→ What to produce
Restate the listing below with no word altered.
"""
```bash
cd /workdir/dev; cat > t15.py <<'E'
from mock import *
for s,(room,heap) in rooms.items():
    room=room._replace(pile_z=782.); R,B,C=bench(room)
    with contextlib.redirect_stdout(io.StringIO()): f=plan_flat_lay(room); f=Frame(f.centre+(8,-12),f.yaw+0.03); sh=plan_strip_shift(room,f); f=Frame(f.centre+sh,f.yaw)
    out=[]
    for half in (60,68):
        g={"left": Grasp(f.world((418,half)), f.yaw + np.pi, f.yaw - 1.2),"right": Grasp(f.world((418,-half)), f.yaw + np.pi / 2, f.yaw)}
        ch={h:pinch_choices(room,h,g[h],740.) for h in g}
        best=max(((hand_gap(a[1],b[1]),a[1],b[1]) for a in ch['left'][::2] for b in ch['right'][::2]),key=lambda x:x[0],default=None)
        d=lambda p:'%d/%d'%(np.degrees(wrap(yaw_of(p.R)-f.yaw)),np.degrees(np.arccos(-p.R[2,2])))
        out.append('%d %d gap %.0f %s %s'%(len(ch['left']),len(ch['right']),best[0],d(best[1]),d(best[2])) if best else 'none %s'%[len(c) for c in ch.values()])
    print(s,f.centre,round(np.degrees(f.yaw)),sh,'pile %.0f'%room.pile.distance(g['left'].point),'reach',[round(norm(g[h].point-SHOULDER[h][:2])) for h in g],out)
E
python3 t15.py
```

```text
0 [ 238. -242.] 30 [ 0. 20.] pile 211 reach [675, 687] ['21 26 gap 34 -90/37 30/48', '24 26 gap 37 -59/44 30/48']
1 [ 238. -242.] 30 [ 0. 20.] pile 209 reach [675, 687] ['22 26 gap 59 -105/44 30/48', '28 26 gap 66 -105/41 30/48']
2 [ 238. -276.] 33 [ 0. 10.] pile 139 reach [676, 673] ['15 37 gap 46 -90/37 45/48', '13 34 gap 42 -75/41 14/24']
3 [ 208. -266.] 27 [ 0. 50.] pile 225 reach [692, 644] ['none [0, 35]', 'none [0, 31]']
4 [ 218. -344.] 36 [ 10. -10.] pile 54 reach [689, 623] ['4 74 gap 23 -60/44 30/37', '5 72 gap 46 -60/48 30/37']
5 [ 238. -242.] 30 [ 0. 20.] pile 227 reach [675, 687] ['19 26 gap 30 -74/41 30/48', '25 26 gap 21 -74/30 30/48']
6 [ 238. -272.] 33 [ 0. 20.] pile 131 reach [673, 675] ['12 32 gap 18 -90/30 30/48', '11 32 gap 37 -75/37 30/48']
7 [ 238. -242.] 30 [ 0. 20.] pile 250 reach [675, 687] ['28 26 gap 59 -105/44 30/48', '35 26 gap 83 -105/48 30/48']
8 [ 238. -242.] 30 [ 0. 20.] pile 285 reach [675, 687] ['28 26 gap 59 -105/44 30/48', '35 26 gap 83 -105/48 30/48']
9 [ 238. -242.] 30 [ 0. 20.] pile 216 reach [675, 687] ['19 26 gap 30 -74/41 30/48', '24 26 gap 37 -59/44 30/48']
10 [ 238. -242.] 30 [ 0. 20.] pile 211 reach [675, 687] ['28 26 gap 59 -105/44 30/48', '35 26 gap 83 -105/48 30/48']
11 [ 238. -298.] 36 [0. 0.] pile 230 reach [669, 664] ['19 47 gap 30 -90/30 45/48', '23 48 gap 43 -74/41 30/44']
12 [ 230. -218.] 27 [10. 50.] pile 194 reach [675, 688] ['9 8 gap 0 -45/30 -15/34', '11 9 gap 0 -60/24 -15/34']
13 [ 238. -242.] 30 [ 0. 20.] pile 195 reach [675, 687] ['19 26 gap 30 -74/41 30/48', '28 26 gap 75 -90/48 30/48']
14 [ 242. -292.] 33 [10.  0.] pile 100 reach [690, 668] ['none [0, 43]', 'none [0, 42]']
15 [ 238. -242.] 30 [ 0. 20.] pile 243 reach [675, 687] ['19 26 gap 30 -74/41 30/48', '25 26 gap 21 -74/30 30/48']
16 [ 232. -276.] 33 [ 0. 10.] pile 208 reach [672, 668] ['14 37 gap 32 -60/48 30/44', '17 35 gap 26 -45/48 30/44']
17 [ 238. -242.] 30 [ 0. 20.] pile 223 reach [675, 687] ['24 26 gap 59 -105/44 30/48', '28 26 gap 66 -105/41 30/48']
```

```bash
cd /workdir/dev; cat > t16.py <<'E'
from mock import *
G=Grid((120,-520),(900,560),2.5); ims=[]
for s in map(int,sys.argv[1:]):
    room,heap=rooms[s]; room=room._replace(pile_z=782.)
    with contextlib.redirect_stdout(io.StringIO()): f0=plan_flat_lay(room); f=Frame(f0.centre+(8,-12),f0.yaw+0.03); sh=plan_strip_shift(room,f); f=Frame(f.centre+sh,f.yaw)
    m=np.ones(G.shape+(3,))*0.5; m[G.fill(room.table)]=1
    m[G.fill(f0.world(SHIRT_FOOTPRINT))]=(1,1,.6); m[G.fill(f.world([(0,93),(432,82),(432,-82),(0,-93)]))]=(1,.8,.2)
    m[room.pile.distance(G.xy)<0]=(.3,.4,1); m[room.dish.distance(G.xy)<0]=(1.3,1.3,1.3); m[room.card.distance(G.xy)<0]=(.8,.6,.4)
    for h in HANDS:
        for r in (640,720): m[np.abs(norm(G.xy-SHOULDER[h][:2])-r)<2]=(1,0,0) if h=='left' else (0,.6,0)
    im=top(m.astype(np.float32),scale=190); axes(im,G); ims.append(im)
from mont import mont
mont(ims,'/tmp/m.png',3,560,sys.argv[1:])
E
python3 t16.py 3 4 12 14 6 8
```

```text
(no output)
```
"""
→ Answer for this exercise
```bash
cd /workdir/dev; cat > t15.py <<'E'
from mock import *
for s,(room,heap) in rooms.items():
    room=room._replace(pile_z=782.); R,B,C=bench(room)
    with contextlib.redirect_stdout(io.StringIO()): f=plan_flat_lay(room); f=Frame(f.centre+(8,-12),f.yaw+0.03); sh=plan_strip_shift(room,f); f=Frame(f.centre+sh,f.yaw)
    out=[]
    for half in (60,68):
        g={"left": Grasp(f.world((418,half)), f.yaw + np.pi, f.yaw - 1.2),"right": Grasp(f.world((418,-half)), f.yaw + np.pi / 2, f.yaw)}
        ch={h:pinch_choices(room,h,g[h],740.) for h in g}
        best=max(((hand_gap(a[1],b[1]),a[1],b[1]) for a in ch['left'][::2] for b in ch['right'][::2]),key=lambda x:x[0],default=None)
        d=lambda p:'%d/%d'%(np.degrees(wrap(yaw_of(p.R)-f.yaw)),np.degrees(np.arccos(-p.R[2,2])))
        out.append('%d %d gap %.0f %s %s'%(len(ch['left']),len(ch['right']),best[0],d(best[1]),d(best[2])) if best else 'none %s'%[len(c) for c in ch.values()])
    print(s,f.centre,round(np.degrees(f.yaw)),sh,'pile %.0f'%room.pile.distance(g['left'].point),'reach',[round(norm(g[h].point-SHOULDER[h][:2])) for h in g],out)
E
python3 t15.py
```

```text
0 [ 238. -242.] 30 [ 0. 20.] pile 211 reach [675, 687] ['21 26 gap 34 -90/37 30/48', '24 26 gap 37 -59/44 30/48']
1 [ 238. -242.] 30 [ 0. 20.] pile 209 reach [675, 687] ['22 26 gap 59 -105/44 30/48', '28 26 gap 66 -105/41 30/48']
2 [ 238. -276.] 33 [ 0. 10.] pile 139 reach [676, 673] ['15 37 gap 46 -90/37 45/48', '13 34 gap 42 -75/41 14/24']
3 [ 208. -266.] 27 [ 0. 50.] pile 225 reach [692, 644] ['none [0, 35]', 'none [0, 31]']
4 [ 218. -344.] 36 [ 10. -10.] pile 54 reach [689, 623] ['4 74 gap 23 -60/44 30/37', '5 72 gap 46 -60/48 30/37']
5 [ 238. -242.] 30 [ 0. 20.] pile 227 reach [675, 687] ['19 26 gap 30 -74/41 30/48', '25 26 gap 21 -74/30 30/48']
6 [ 238. -272.] 33 [ 0. 20.] pile 131 reach [673, 675] ['12 32 gap 18 -90/30 30/48', '11 32 gap 37 -75/37 30/48']
7 [ 238. -242.] 30 [ 0. 20.] pile 250 reach [675, 687] ['28 26 gap 59 -105/44 30/48', '35 26 gap 83 -105/48 30/48']
8 [ 238. -242.] 30 [ 0. 20.] pile 285 reach [675, 687] ['28 26 gap 59 -105/44 30/48', '35 26 gap 83 -105/48 30/48']
9 [ 238. -242.] 30 [ 0. 20.] pile 216 reach [675, 687] ['19 26 gap 30 -74/41 30/48', '24 26 gap 37 -59/44 30/48']
10 [ 238. -242.] 30 [ 0. 20.] pile 211 reach [675, 687] ['28 26 gap 59 -105/44 30/48', '35 26 gap 83 -105/48 30/48']
11 [ 238. -298.] 36 [0. 0.] pile 230 reach [669, 664] ['19 47 gap 30 -90/30 45/48', '23 48 gap 43 -74/41 30/44']
12 [ 230. -218.] 27 [10. 50.] pile 194 reach [675, 688] ['9 8 gap 0 -45/30 -15/34', '11 9 gap 0 -60/24 -15/34']
13 [ 238. -242.] 30 [ 0. 20.] pile 195 reach [675, 687] ['19 26 gap 30 -74/41 30/48', '28 26 gap 75 -90/48 30/48']
14 [ 242. -292.] 33 [10.  0.] pile 100 reach [690, 668] ['none [0, 43]', 'none [0, 42]']
15 [ 238. -242.] 30 [ 0. 20.] pile 243 reach [675, 687] ['19 26 gap 30 -74/41 30/48', '25 26 gap 21 -74/30 30/48']
16 [ 232. -276.] 33 [ 0. 10.] pile 208 reach [672, 668] ['14 37 gap 32 -60/48 30/44', '17 35 gap 26 -45/48 30/44']
17 [ 238. -242.] 30 [ 0. 20.] pile 223 reach [675, 687] ['24 26 gap 59 -105/44 30/48', '28 26 gap 66 -105/41 30/48']
```

```bash
cd /workdir/dev; cat > t16.py <<'E'
from mock import *
G=Grid((120,-520),(900,560),2.5); ims=[]
for s in map(int,sys.argv[1:]):
    room,heap=rooms[s]; room=room._replace(pile_z=782.)
    with contextlib.redirect_stdout(io.StringIO()): f0=plan_flat_lay(room); f=Frame(f0.centre+(8,-12),f0.yaw+0.03); sh=plan_strip_shift(room,f); f=Frame(f.centre+sh,f.yaw)
    m=np.ones(G.shape+(3,))*0.5; m[G.fill(room.table)]=1
    m[G.fill(f0.world(SHIRT_FOOTPRINT))]=(1,1,.6); m[G.fill(f.world([(0,93),(432,82),(432,-82),(0,-93)]))]=(1,.8,.2)
    m[room.pile.distance(G.xy)<0]=(.3,.4,1); m[room.dish.distance(G.xy)<0]=(1.3,1.3,1.3); m[room.card.distance(G.xy)<0]=(.8,.6,.4)
    for h in HANDS:
        for r in (640,720): m[np.abs(norm(G.xy-SHOULDER[h][:2])-r)<2]=(1,0,0) if h=='left' else (0,.6,0)
    im=top(m.astype(np.float32),scale=190); axes(im,G); ims.append(im)
from mont import mont
mont(ims,'/tmp/m.png',3,560,sys.argv[1:])
E
python3 t16.py 3 4 12 14 6 8
```

```text
(no output)
```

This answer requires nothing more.